As covered over at Read/Write Web, that’s upset some people so much that headlines like “Facebook Ruined Christmas” have been doing the rounds and MoveOn.org have launched a petition calling for facebook to change the behaviour. I very much support MoveOn’s action; it’s remarkable that facebook and participating sites aren’t offering users a simple and impossible to miss opt-out, and really each and every notification should require your explicit consent. Facebook’s own privacy page (only accessible with a facebook login) states:

Show your friends what you like and what you’re up to outside of Facebook. When you take actions on the sites listed below, you can choose to have those actions sent to your profile.

Please note that these settings only affect notifications on Facebook. You will still be notified on affiliate websites when they send stories to Facebook. You will be able to decline individual stories at that time.

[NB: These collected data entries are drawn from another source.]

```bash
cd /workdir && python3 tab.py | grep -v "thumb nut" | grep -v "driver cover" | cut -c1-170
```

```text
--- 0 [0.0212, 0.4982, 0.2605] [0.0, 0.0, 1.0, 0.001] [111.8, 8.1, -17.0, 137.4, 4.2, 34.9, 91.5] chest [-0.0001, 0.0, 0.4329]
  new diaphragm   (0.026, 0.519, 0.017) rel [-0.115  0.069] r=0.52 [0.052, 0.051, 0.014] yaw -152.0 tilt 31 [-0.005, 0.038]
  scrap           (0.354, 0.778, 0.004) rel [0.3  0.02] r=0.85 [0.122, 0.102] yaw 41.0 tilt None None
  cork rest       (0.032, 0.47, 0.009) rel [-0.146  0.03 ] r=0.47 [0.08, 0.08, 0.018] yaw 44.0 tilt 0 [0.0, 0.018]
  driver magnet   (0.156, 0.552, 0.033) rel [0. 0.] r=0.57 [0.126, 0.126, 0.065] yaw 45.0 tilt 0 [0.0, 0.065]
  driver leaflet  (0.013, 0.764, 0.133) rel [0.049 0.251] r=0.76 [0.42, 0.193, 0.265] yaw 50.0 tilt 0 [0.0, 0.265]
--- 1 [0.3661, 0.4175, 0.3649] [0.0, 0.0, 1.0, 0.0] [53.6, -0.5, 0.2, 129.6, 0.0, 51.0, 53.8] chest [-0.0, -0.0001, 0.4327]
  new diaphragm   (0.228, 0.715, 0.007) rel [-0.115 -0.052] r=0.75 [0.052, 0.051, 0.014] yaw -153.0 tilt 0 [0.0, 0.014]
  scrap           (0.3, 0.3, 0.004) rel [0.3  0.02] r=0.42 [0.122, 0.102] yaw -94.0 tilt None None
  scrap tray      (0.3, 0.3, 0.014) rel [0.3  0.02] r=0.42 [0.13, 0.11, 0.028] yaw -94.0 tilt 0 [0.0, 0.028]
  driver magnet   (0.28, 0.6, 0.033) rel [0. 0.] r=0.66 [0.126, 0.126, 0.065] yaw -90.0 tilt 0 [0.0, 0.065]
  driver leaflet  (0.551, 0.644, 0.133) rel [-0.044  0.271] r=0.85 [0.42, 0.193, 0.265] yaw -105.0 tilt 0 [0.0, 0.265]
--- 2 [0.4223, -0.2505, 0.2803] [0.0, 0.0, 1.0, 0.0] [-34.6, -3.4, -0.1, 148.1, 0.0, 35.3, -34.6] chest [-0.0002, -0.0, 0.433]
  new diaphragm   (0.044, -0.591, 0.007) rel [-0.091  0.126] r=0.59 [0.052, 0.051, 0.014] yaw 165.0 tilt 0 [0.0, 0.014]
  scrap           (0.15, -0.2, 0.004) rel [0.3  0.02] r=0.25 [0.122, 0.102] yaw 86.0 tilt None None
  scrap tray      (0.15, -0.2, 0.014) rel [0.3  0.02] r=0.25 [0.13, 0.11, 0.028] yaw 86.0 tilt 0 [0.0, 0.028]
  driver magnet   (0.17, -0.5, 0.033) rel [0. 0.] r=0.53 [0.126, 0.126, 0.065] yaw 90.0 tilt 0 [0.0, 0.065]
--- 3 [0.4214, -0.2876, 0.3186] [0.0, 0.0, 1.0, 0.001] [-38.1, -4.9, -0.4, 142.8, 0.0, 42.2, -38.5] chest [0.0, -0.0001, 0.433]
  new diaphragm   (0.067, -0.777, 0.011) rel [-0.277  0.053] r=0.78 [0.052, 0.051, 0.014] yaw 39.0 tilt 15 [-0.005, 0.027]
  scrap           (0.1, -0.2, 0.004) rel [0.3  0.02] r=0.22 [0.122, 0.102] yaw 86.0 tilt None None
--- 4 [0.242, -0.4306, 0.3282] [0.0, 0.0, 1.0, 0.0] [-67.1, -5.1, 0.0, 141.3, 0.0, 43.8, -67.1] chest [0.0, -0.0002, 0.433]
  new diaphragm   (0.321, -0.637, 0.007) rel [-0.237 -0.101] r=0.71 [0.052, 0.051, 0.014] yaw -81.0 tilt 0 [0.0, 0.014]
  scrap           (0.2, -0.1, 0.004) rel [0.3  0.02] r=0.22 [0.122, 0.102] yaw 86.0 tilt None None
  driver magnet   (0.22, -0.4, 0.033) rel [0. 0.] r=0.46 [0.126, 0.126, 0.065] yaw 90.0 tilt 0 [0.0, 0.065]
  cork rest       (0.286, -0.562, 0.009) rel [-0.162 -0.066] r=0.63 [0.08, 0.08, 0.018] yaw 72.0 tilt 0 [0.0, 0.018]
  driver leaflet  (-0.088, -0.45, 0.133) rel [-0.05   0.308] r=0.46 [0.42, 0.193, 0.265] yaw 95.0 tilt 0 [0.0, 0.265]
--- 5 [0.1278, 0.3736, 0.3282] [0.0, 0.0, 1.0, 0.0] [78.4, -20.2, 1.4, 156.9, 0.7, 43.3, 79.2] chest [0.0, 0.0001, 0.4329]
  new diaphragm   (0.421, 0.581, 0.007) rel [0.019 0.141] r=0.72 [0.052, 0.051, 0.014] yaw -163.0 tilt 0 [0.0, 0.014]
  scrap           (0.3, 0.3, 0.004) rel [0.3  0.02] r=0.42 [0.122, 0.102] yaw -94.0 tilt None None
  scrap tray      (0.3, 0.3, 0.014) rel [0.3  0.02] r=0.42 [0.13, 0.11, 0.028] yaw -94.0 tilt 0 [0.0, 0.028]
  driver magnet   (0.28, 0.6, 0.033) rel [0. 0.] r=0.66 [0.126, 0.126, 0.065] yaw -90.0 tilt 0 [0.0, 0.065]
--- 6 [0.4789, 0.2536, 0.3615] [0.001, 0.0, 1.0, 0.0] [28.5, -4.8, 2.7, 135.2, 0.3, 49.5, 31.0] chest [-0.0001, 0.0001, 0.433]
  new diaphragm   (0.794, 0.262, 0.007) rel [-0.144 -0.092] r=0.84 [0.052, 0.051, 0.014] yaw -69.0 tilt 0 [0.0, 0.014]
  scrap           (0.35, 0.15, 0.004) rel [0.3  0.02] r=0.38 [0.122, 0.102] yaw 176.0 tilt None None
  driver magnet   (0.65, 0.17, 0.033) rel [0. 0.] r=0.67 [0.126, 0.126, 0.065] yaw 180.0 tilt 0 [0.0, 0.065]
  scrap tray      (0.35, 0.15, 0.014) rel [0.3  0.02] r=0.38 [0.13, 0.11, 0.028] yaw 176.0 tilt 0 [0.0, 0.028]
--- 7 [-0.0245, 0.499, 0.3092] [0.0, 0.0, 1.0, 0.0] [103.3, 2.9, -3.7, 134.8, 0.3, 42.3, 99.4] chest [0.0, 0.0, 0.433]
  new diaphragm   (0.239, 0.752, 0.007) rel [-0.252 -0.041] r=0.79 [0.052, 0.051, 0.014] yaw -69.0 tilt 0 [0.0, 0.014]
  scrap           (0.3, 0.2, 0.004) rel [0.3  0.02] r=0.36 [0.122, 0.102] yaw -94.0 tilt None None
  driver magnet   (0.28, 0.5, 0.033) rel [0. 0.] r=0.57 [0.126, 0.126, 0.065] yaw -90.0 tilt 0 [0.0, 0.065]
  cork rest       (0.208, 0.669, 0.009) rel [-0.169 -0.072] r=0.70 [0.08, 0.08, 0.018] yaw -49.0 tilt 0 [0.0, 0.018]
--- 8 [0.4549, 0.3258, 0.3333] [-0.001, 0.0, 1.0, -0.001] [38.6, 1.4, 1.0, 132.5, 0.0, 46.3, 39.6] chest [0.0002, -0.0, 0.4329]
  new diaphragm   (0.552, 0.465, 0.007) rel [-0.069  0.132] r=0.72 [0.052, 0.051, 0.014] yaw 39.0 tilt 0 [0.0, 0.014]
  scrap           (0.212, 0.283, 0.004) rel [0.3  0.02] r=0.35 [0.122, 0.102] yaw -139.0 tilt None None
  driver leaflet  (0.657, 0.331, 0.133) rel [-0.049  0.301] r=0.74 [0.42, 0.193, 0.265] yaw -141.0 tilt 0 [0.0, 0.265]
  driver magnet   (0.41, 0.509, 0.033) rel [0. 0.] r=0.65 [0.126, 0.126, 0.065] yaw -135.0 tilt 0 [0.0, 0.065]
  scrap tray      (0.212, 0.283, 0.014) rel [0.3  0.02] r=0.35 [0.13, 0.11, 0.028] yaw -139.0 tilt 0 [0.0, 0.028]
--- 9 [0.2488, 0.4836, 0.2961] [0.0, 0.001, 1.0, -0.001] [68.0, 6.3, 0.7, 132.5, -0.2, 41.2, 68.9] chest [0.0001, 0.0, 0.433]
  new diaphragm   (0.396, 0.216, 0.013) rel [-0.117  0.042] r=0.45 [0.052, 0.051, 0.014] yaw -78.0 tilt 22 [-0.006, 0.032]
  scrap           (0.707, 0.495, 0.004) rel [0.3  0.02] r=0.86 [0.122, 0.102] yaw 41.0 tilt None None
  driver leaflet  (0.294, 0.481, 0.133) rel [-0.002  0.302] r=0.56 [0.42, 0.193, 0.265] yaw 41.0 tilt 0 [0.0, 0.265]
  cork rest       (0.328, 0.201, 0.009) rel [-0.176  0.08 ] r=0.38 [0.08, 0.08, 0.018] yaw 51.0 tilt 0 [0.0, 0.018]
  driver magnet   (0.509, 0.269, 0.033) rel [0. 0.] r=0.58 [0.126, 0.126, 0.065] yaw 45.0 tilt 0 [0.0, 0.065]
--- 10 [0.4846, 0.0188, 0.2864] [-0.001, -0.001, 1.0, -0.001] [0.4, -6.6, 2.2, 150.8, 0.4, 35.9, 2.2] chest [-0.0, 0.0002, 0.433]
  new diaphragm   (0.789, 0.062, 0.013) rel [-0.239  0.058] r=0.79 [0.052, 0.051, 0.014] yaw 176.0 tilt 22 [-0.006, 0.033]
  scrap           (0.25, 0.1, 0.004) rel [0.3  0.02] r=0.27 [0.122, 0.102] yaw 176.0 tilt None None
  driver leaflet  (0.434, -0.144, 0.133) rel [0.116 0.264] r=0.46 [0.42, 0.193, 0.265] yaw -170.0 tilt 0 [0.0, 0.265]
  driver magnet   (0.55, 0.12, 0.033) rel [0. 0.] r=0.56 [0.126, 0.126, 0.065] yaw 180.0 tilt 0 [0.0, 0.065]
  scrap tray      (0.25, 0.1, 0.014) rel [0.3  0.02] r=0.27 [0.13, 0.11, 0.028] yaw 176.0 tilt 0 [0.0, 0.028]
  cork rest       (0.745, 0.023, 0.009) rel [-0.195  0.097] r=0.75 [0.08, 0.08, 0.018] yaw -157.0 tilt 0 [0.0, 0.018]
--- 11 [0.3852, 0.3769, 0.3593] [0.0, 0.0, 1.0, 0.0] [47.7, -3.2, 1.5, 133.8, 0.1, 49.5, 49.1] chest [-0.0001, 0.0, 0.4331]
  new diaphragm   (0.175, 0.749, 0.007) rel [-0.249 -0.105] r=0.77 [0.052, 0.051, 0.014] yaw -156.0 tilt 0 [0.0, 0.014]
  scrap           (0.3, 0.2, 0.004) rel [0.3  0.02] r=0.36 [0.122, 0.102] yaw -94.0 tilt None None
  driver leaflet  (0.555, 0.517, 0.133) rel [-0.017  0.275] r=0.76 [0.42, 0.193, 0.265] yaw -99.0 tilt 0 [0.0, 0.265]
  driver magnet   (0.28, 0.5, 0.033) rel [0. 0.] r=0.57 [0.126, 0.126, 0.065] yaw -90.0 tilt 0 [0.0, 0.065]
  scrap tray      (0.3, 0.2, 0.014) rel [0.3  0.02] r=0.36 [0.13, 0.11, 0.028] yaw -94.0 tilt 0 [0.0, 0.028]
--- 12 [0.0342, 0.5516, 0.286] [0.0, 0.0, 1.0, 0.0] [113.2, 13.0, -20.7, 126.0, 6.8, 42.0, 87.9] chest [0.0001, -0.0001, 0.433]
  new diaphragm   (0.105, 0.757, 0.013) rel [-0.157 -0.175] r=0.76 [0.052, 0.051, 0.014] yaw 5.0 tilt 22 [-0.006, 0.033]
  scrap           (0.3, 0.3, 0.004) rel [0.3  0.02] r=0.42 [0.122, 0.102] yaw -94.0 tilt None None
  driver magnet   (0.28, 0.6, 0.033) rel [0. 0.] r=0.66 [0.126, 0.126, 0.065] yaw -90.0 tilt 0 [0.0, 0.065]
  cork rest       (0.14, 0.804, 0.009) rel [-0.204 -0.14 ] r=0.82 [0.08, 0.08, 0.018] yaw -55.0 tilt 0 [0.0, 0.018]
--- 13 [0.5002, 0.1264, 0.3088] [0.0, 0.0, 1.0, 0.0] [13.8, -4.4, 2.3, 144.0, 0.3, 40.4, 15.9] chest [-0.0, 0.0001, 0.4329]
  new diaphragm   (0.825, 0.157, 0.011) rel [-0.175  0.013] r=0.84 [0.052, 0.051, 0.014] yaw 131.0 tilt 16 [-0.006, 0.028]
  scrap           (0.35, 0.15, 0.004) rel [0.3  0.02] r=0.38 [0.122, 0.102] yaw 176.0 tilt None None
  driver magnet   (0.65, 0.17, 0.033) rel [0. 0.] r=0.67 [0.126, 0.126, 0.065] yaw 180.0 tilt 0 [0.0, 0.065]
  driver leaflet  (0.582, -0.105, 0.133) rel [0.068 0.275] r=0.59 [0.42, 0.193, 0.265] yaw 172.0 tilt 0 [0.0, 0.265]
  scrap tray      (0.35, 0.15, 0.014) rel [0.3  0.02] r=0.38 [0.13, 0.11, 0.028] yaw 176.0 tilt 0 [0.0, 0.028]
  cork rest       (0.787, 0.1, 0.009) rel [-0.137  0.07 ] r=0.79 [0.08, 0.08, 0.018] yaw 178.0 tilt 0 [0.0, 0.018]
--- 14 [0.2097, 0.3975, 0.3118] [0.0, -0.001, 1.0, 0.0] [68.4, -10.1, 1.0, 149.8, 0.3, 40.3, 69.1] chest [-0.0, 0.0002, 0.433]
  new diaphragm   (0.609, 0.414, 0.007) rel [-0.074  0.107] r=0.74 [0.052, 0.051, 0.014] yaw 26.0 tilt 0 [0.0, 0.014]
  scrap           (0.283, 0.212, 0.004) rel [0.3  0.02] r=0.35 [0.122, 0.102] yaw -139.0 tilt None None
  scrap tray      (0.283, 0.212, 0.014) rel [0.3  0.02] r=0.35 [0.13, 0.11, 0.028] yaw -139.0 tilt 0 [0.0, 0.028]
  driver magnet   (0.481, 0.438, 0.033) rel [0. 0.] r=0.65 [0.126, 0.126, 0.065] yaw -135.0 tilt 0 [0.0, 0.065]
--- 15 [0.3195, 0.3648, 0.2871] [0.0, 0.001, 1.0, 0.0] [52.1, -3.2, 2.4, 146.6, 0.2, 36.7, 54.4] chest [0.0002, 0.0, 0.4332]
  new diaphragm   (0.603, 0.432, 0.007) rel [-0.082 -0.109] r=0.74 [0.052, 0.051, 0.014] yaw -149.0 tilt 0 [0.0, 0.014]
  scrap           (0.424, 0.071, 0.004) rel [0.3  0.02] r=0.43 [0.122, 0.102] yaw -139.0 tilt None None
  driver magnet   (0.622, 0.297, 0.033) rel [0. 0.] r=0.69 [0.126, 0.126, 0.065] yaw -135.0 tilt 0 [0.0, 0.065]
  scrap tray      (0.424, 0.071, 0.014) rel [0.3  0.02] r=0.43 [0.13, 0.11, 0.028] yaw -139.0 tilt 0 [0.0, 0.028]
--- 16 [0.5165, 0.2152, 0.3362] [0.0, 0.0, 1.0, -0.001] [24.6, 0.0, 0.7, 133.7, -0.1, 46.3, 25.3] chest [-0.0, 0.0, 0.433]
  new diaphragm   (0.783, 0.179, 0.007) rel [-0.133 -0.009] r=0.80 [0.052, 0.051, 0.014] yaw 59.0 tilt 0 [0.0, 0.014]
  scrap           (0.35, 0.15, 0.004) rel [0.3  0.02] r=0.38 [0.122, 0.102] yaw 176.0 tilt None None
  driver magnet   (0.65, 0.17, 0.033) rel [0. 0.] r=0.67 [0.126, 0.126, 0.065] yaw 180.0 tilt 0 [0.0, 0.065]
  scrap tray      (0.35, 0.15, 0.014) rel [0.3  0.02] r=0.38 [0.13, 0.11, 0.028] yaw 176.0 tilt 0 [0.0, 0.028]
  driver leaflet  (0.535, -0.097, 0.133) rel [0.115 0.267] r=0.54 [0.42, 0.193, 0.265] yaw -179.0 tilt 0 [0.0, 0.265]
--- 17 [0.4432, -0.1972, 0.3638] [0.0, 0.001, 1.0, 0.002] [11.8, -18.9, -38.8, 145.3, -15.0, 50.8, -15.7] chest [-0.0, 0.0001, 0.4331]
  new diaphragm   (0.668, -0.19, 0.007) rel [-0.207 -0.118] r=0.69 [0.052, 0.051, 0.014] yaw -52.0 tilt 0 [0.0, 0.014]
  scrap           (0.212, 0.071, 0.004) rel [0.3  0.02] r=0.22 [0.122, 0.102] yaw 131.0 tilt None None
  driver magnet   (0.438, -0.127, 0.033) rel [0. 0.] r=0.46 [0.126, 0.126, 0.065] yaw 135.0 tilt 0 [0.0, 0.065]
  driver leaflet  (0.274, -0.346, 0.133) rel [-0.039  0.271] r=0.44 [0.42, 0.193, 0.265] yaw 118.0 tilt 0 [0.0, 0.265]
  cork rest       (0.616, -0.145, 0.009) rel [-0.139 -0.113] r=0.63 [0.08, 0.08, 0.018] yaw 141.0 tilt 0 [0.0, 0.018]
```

That sounds good, if poorly worded, but not much like the user experience so many are reporting.

I don’t want to go so far as many have and utterly rule out the possibility that this system could be a good thing. I don’t want my wife to see what I’ve bought her for Christmas, but at some future time it might be useful to see that a friend has bought a tool we could occasionally do with use of, or for them to see that I’ve bought a DVD they wanted to see. Or on a more commercial level, I may want my friends to see that I’ve bought a certain CD (or package of MP3s) as I think they should go and buy it too.

The thing that facebook—like any company—must remember is that privacy should always be the default. It’s never an added extra, and certainly shouldn’t be a workaround only available to the technically inclined. As it is, facebook are lucky that this one started up as slowly as it did, and had better fix it before they start alienating that vast audience of theirs.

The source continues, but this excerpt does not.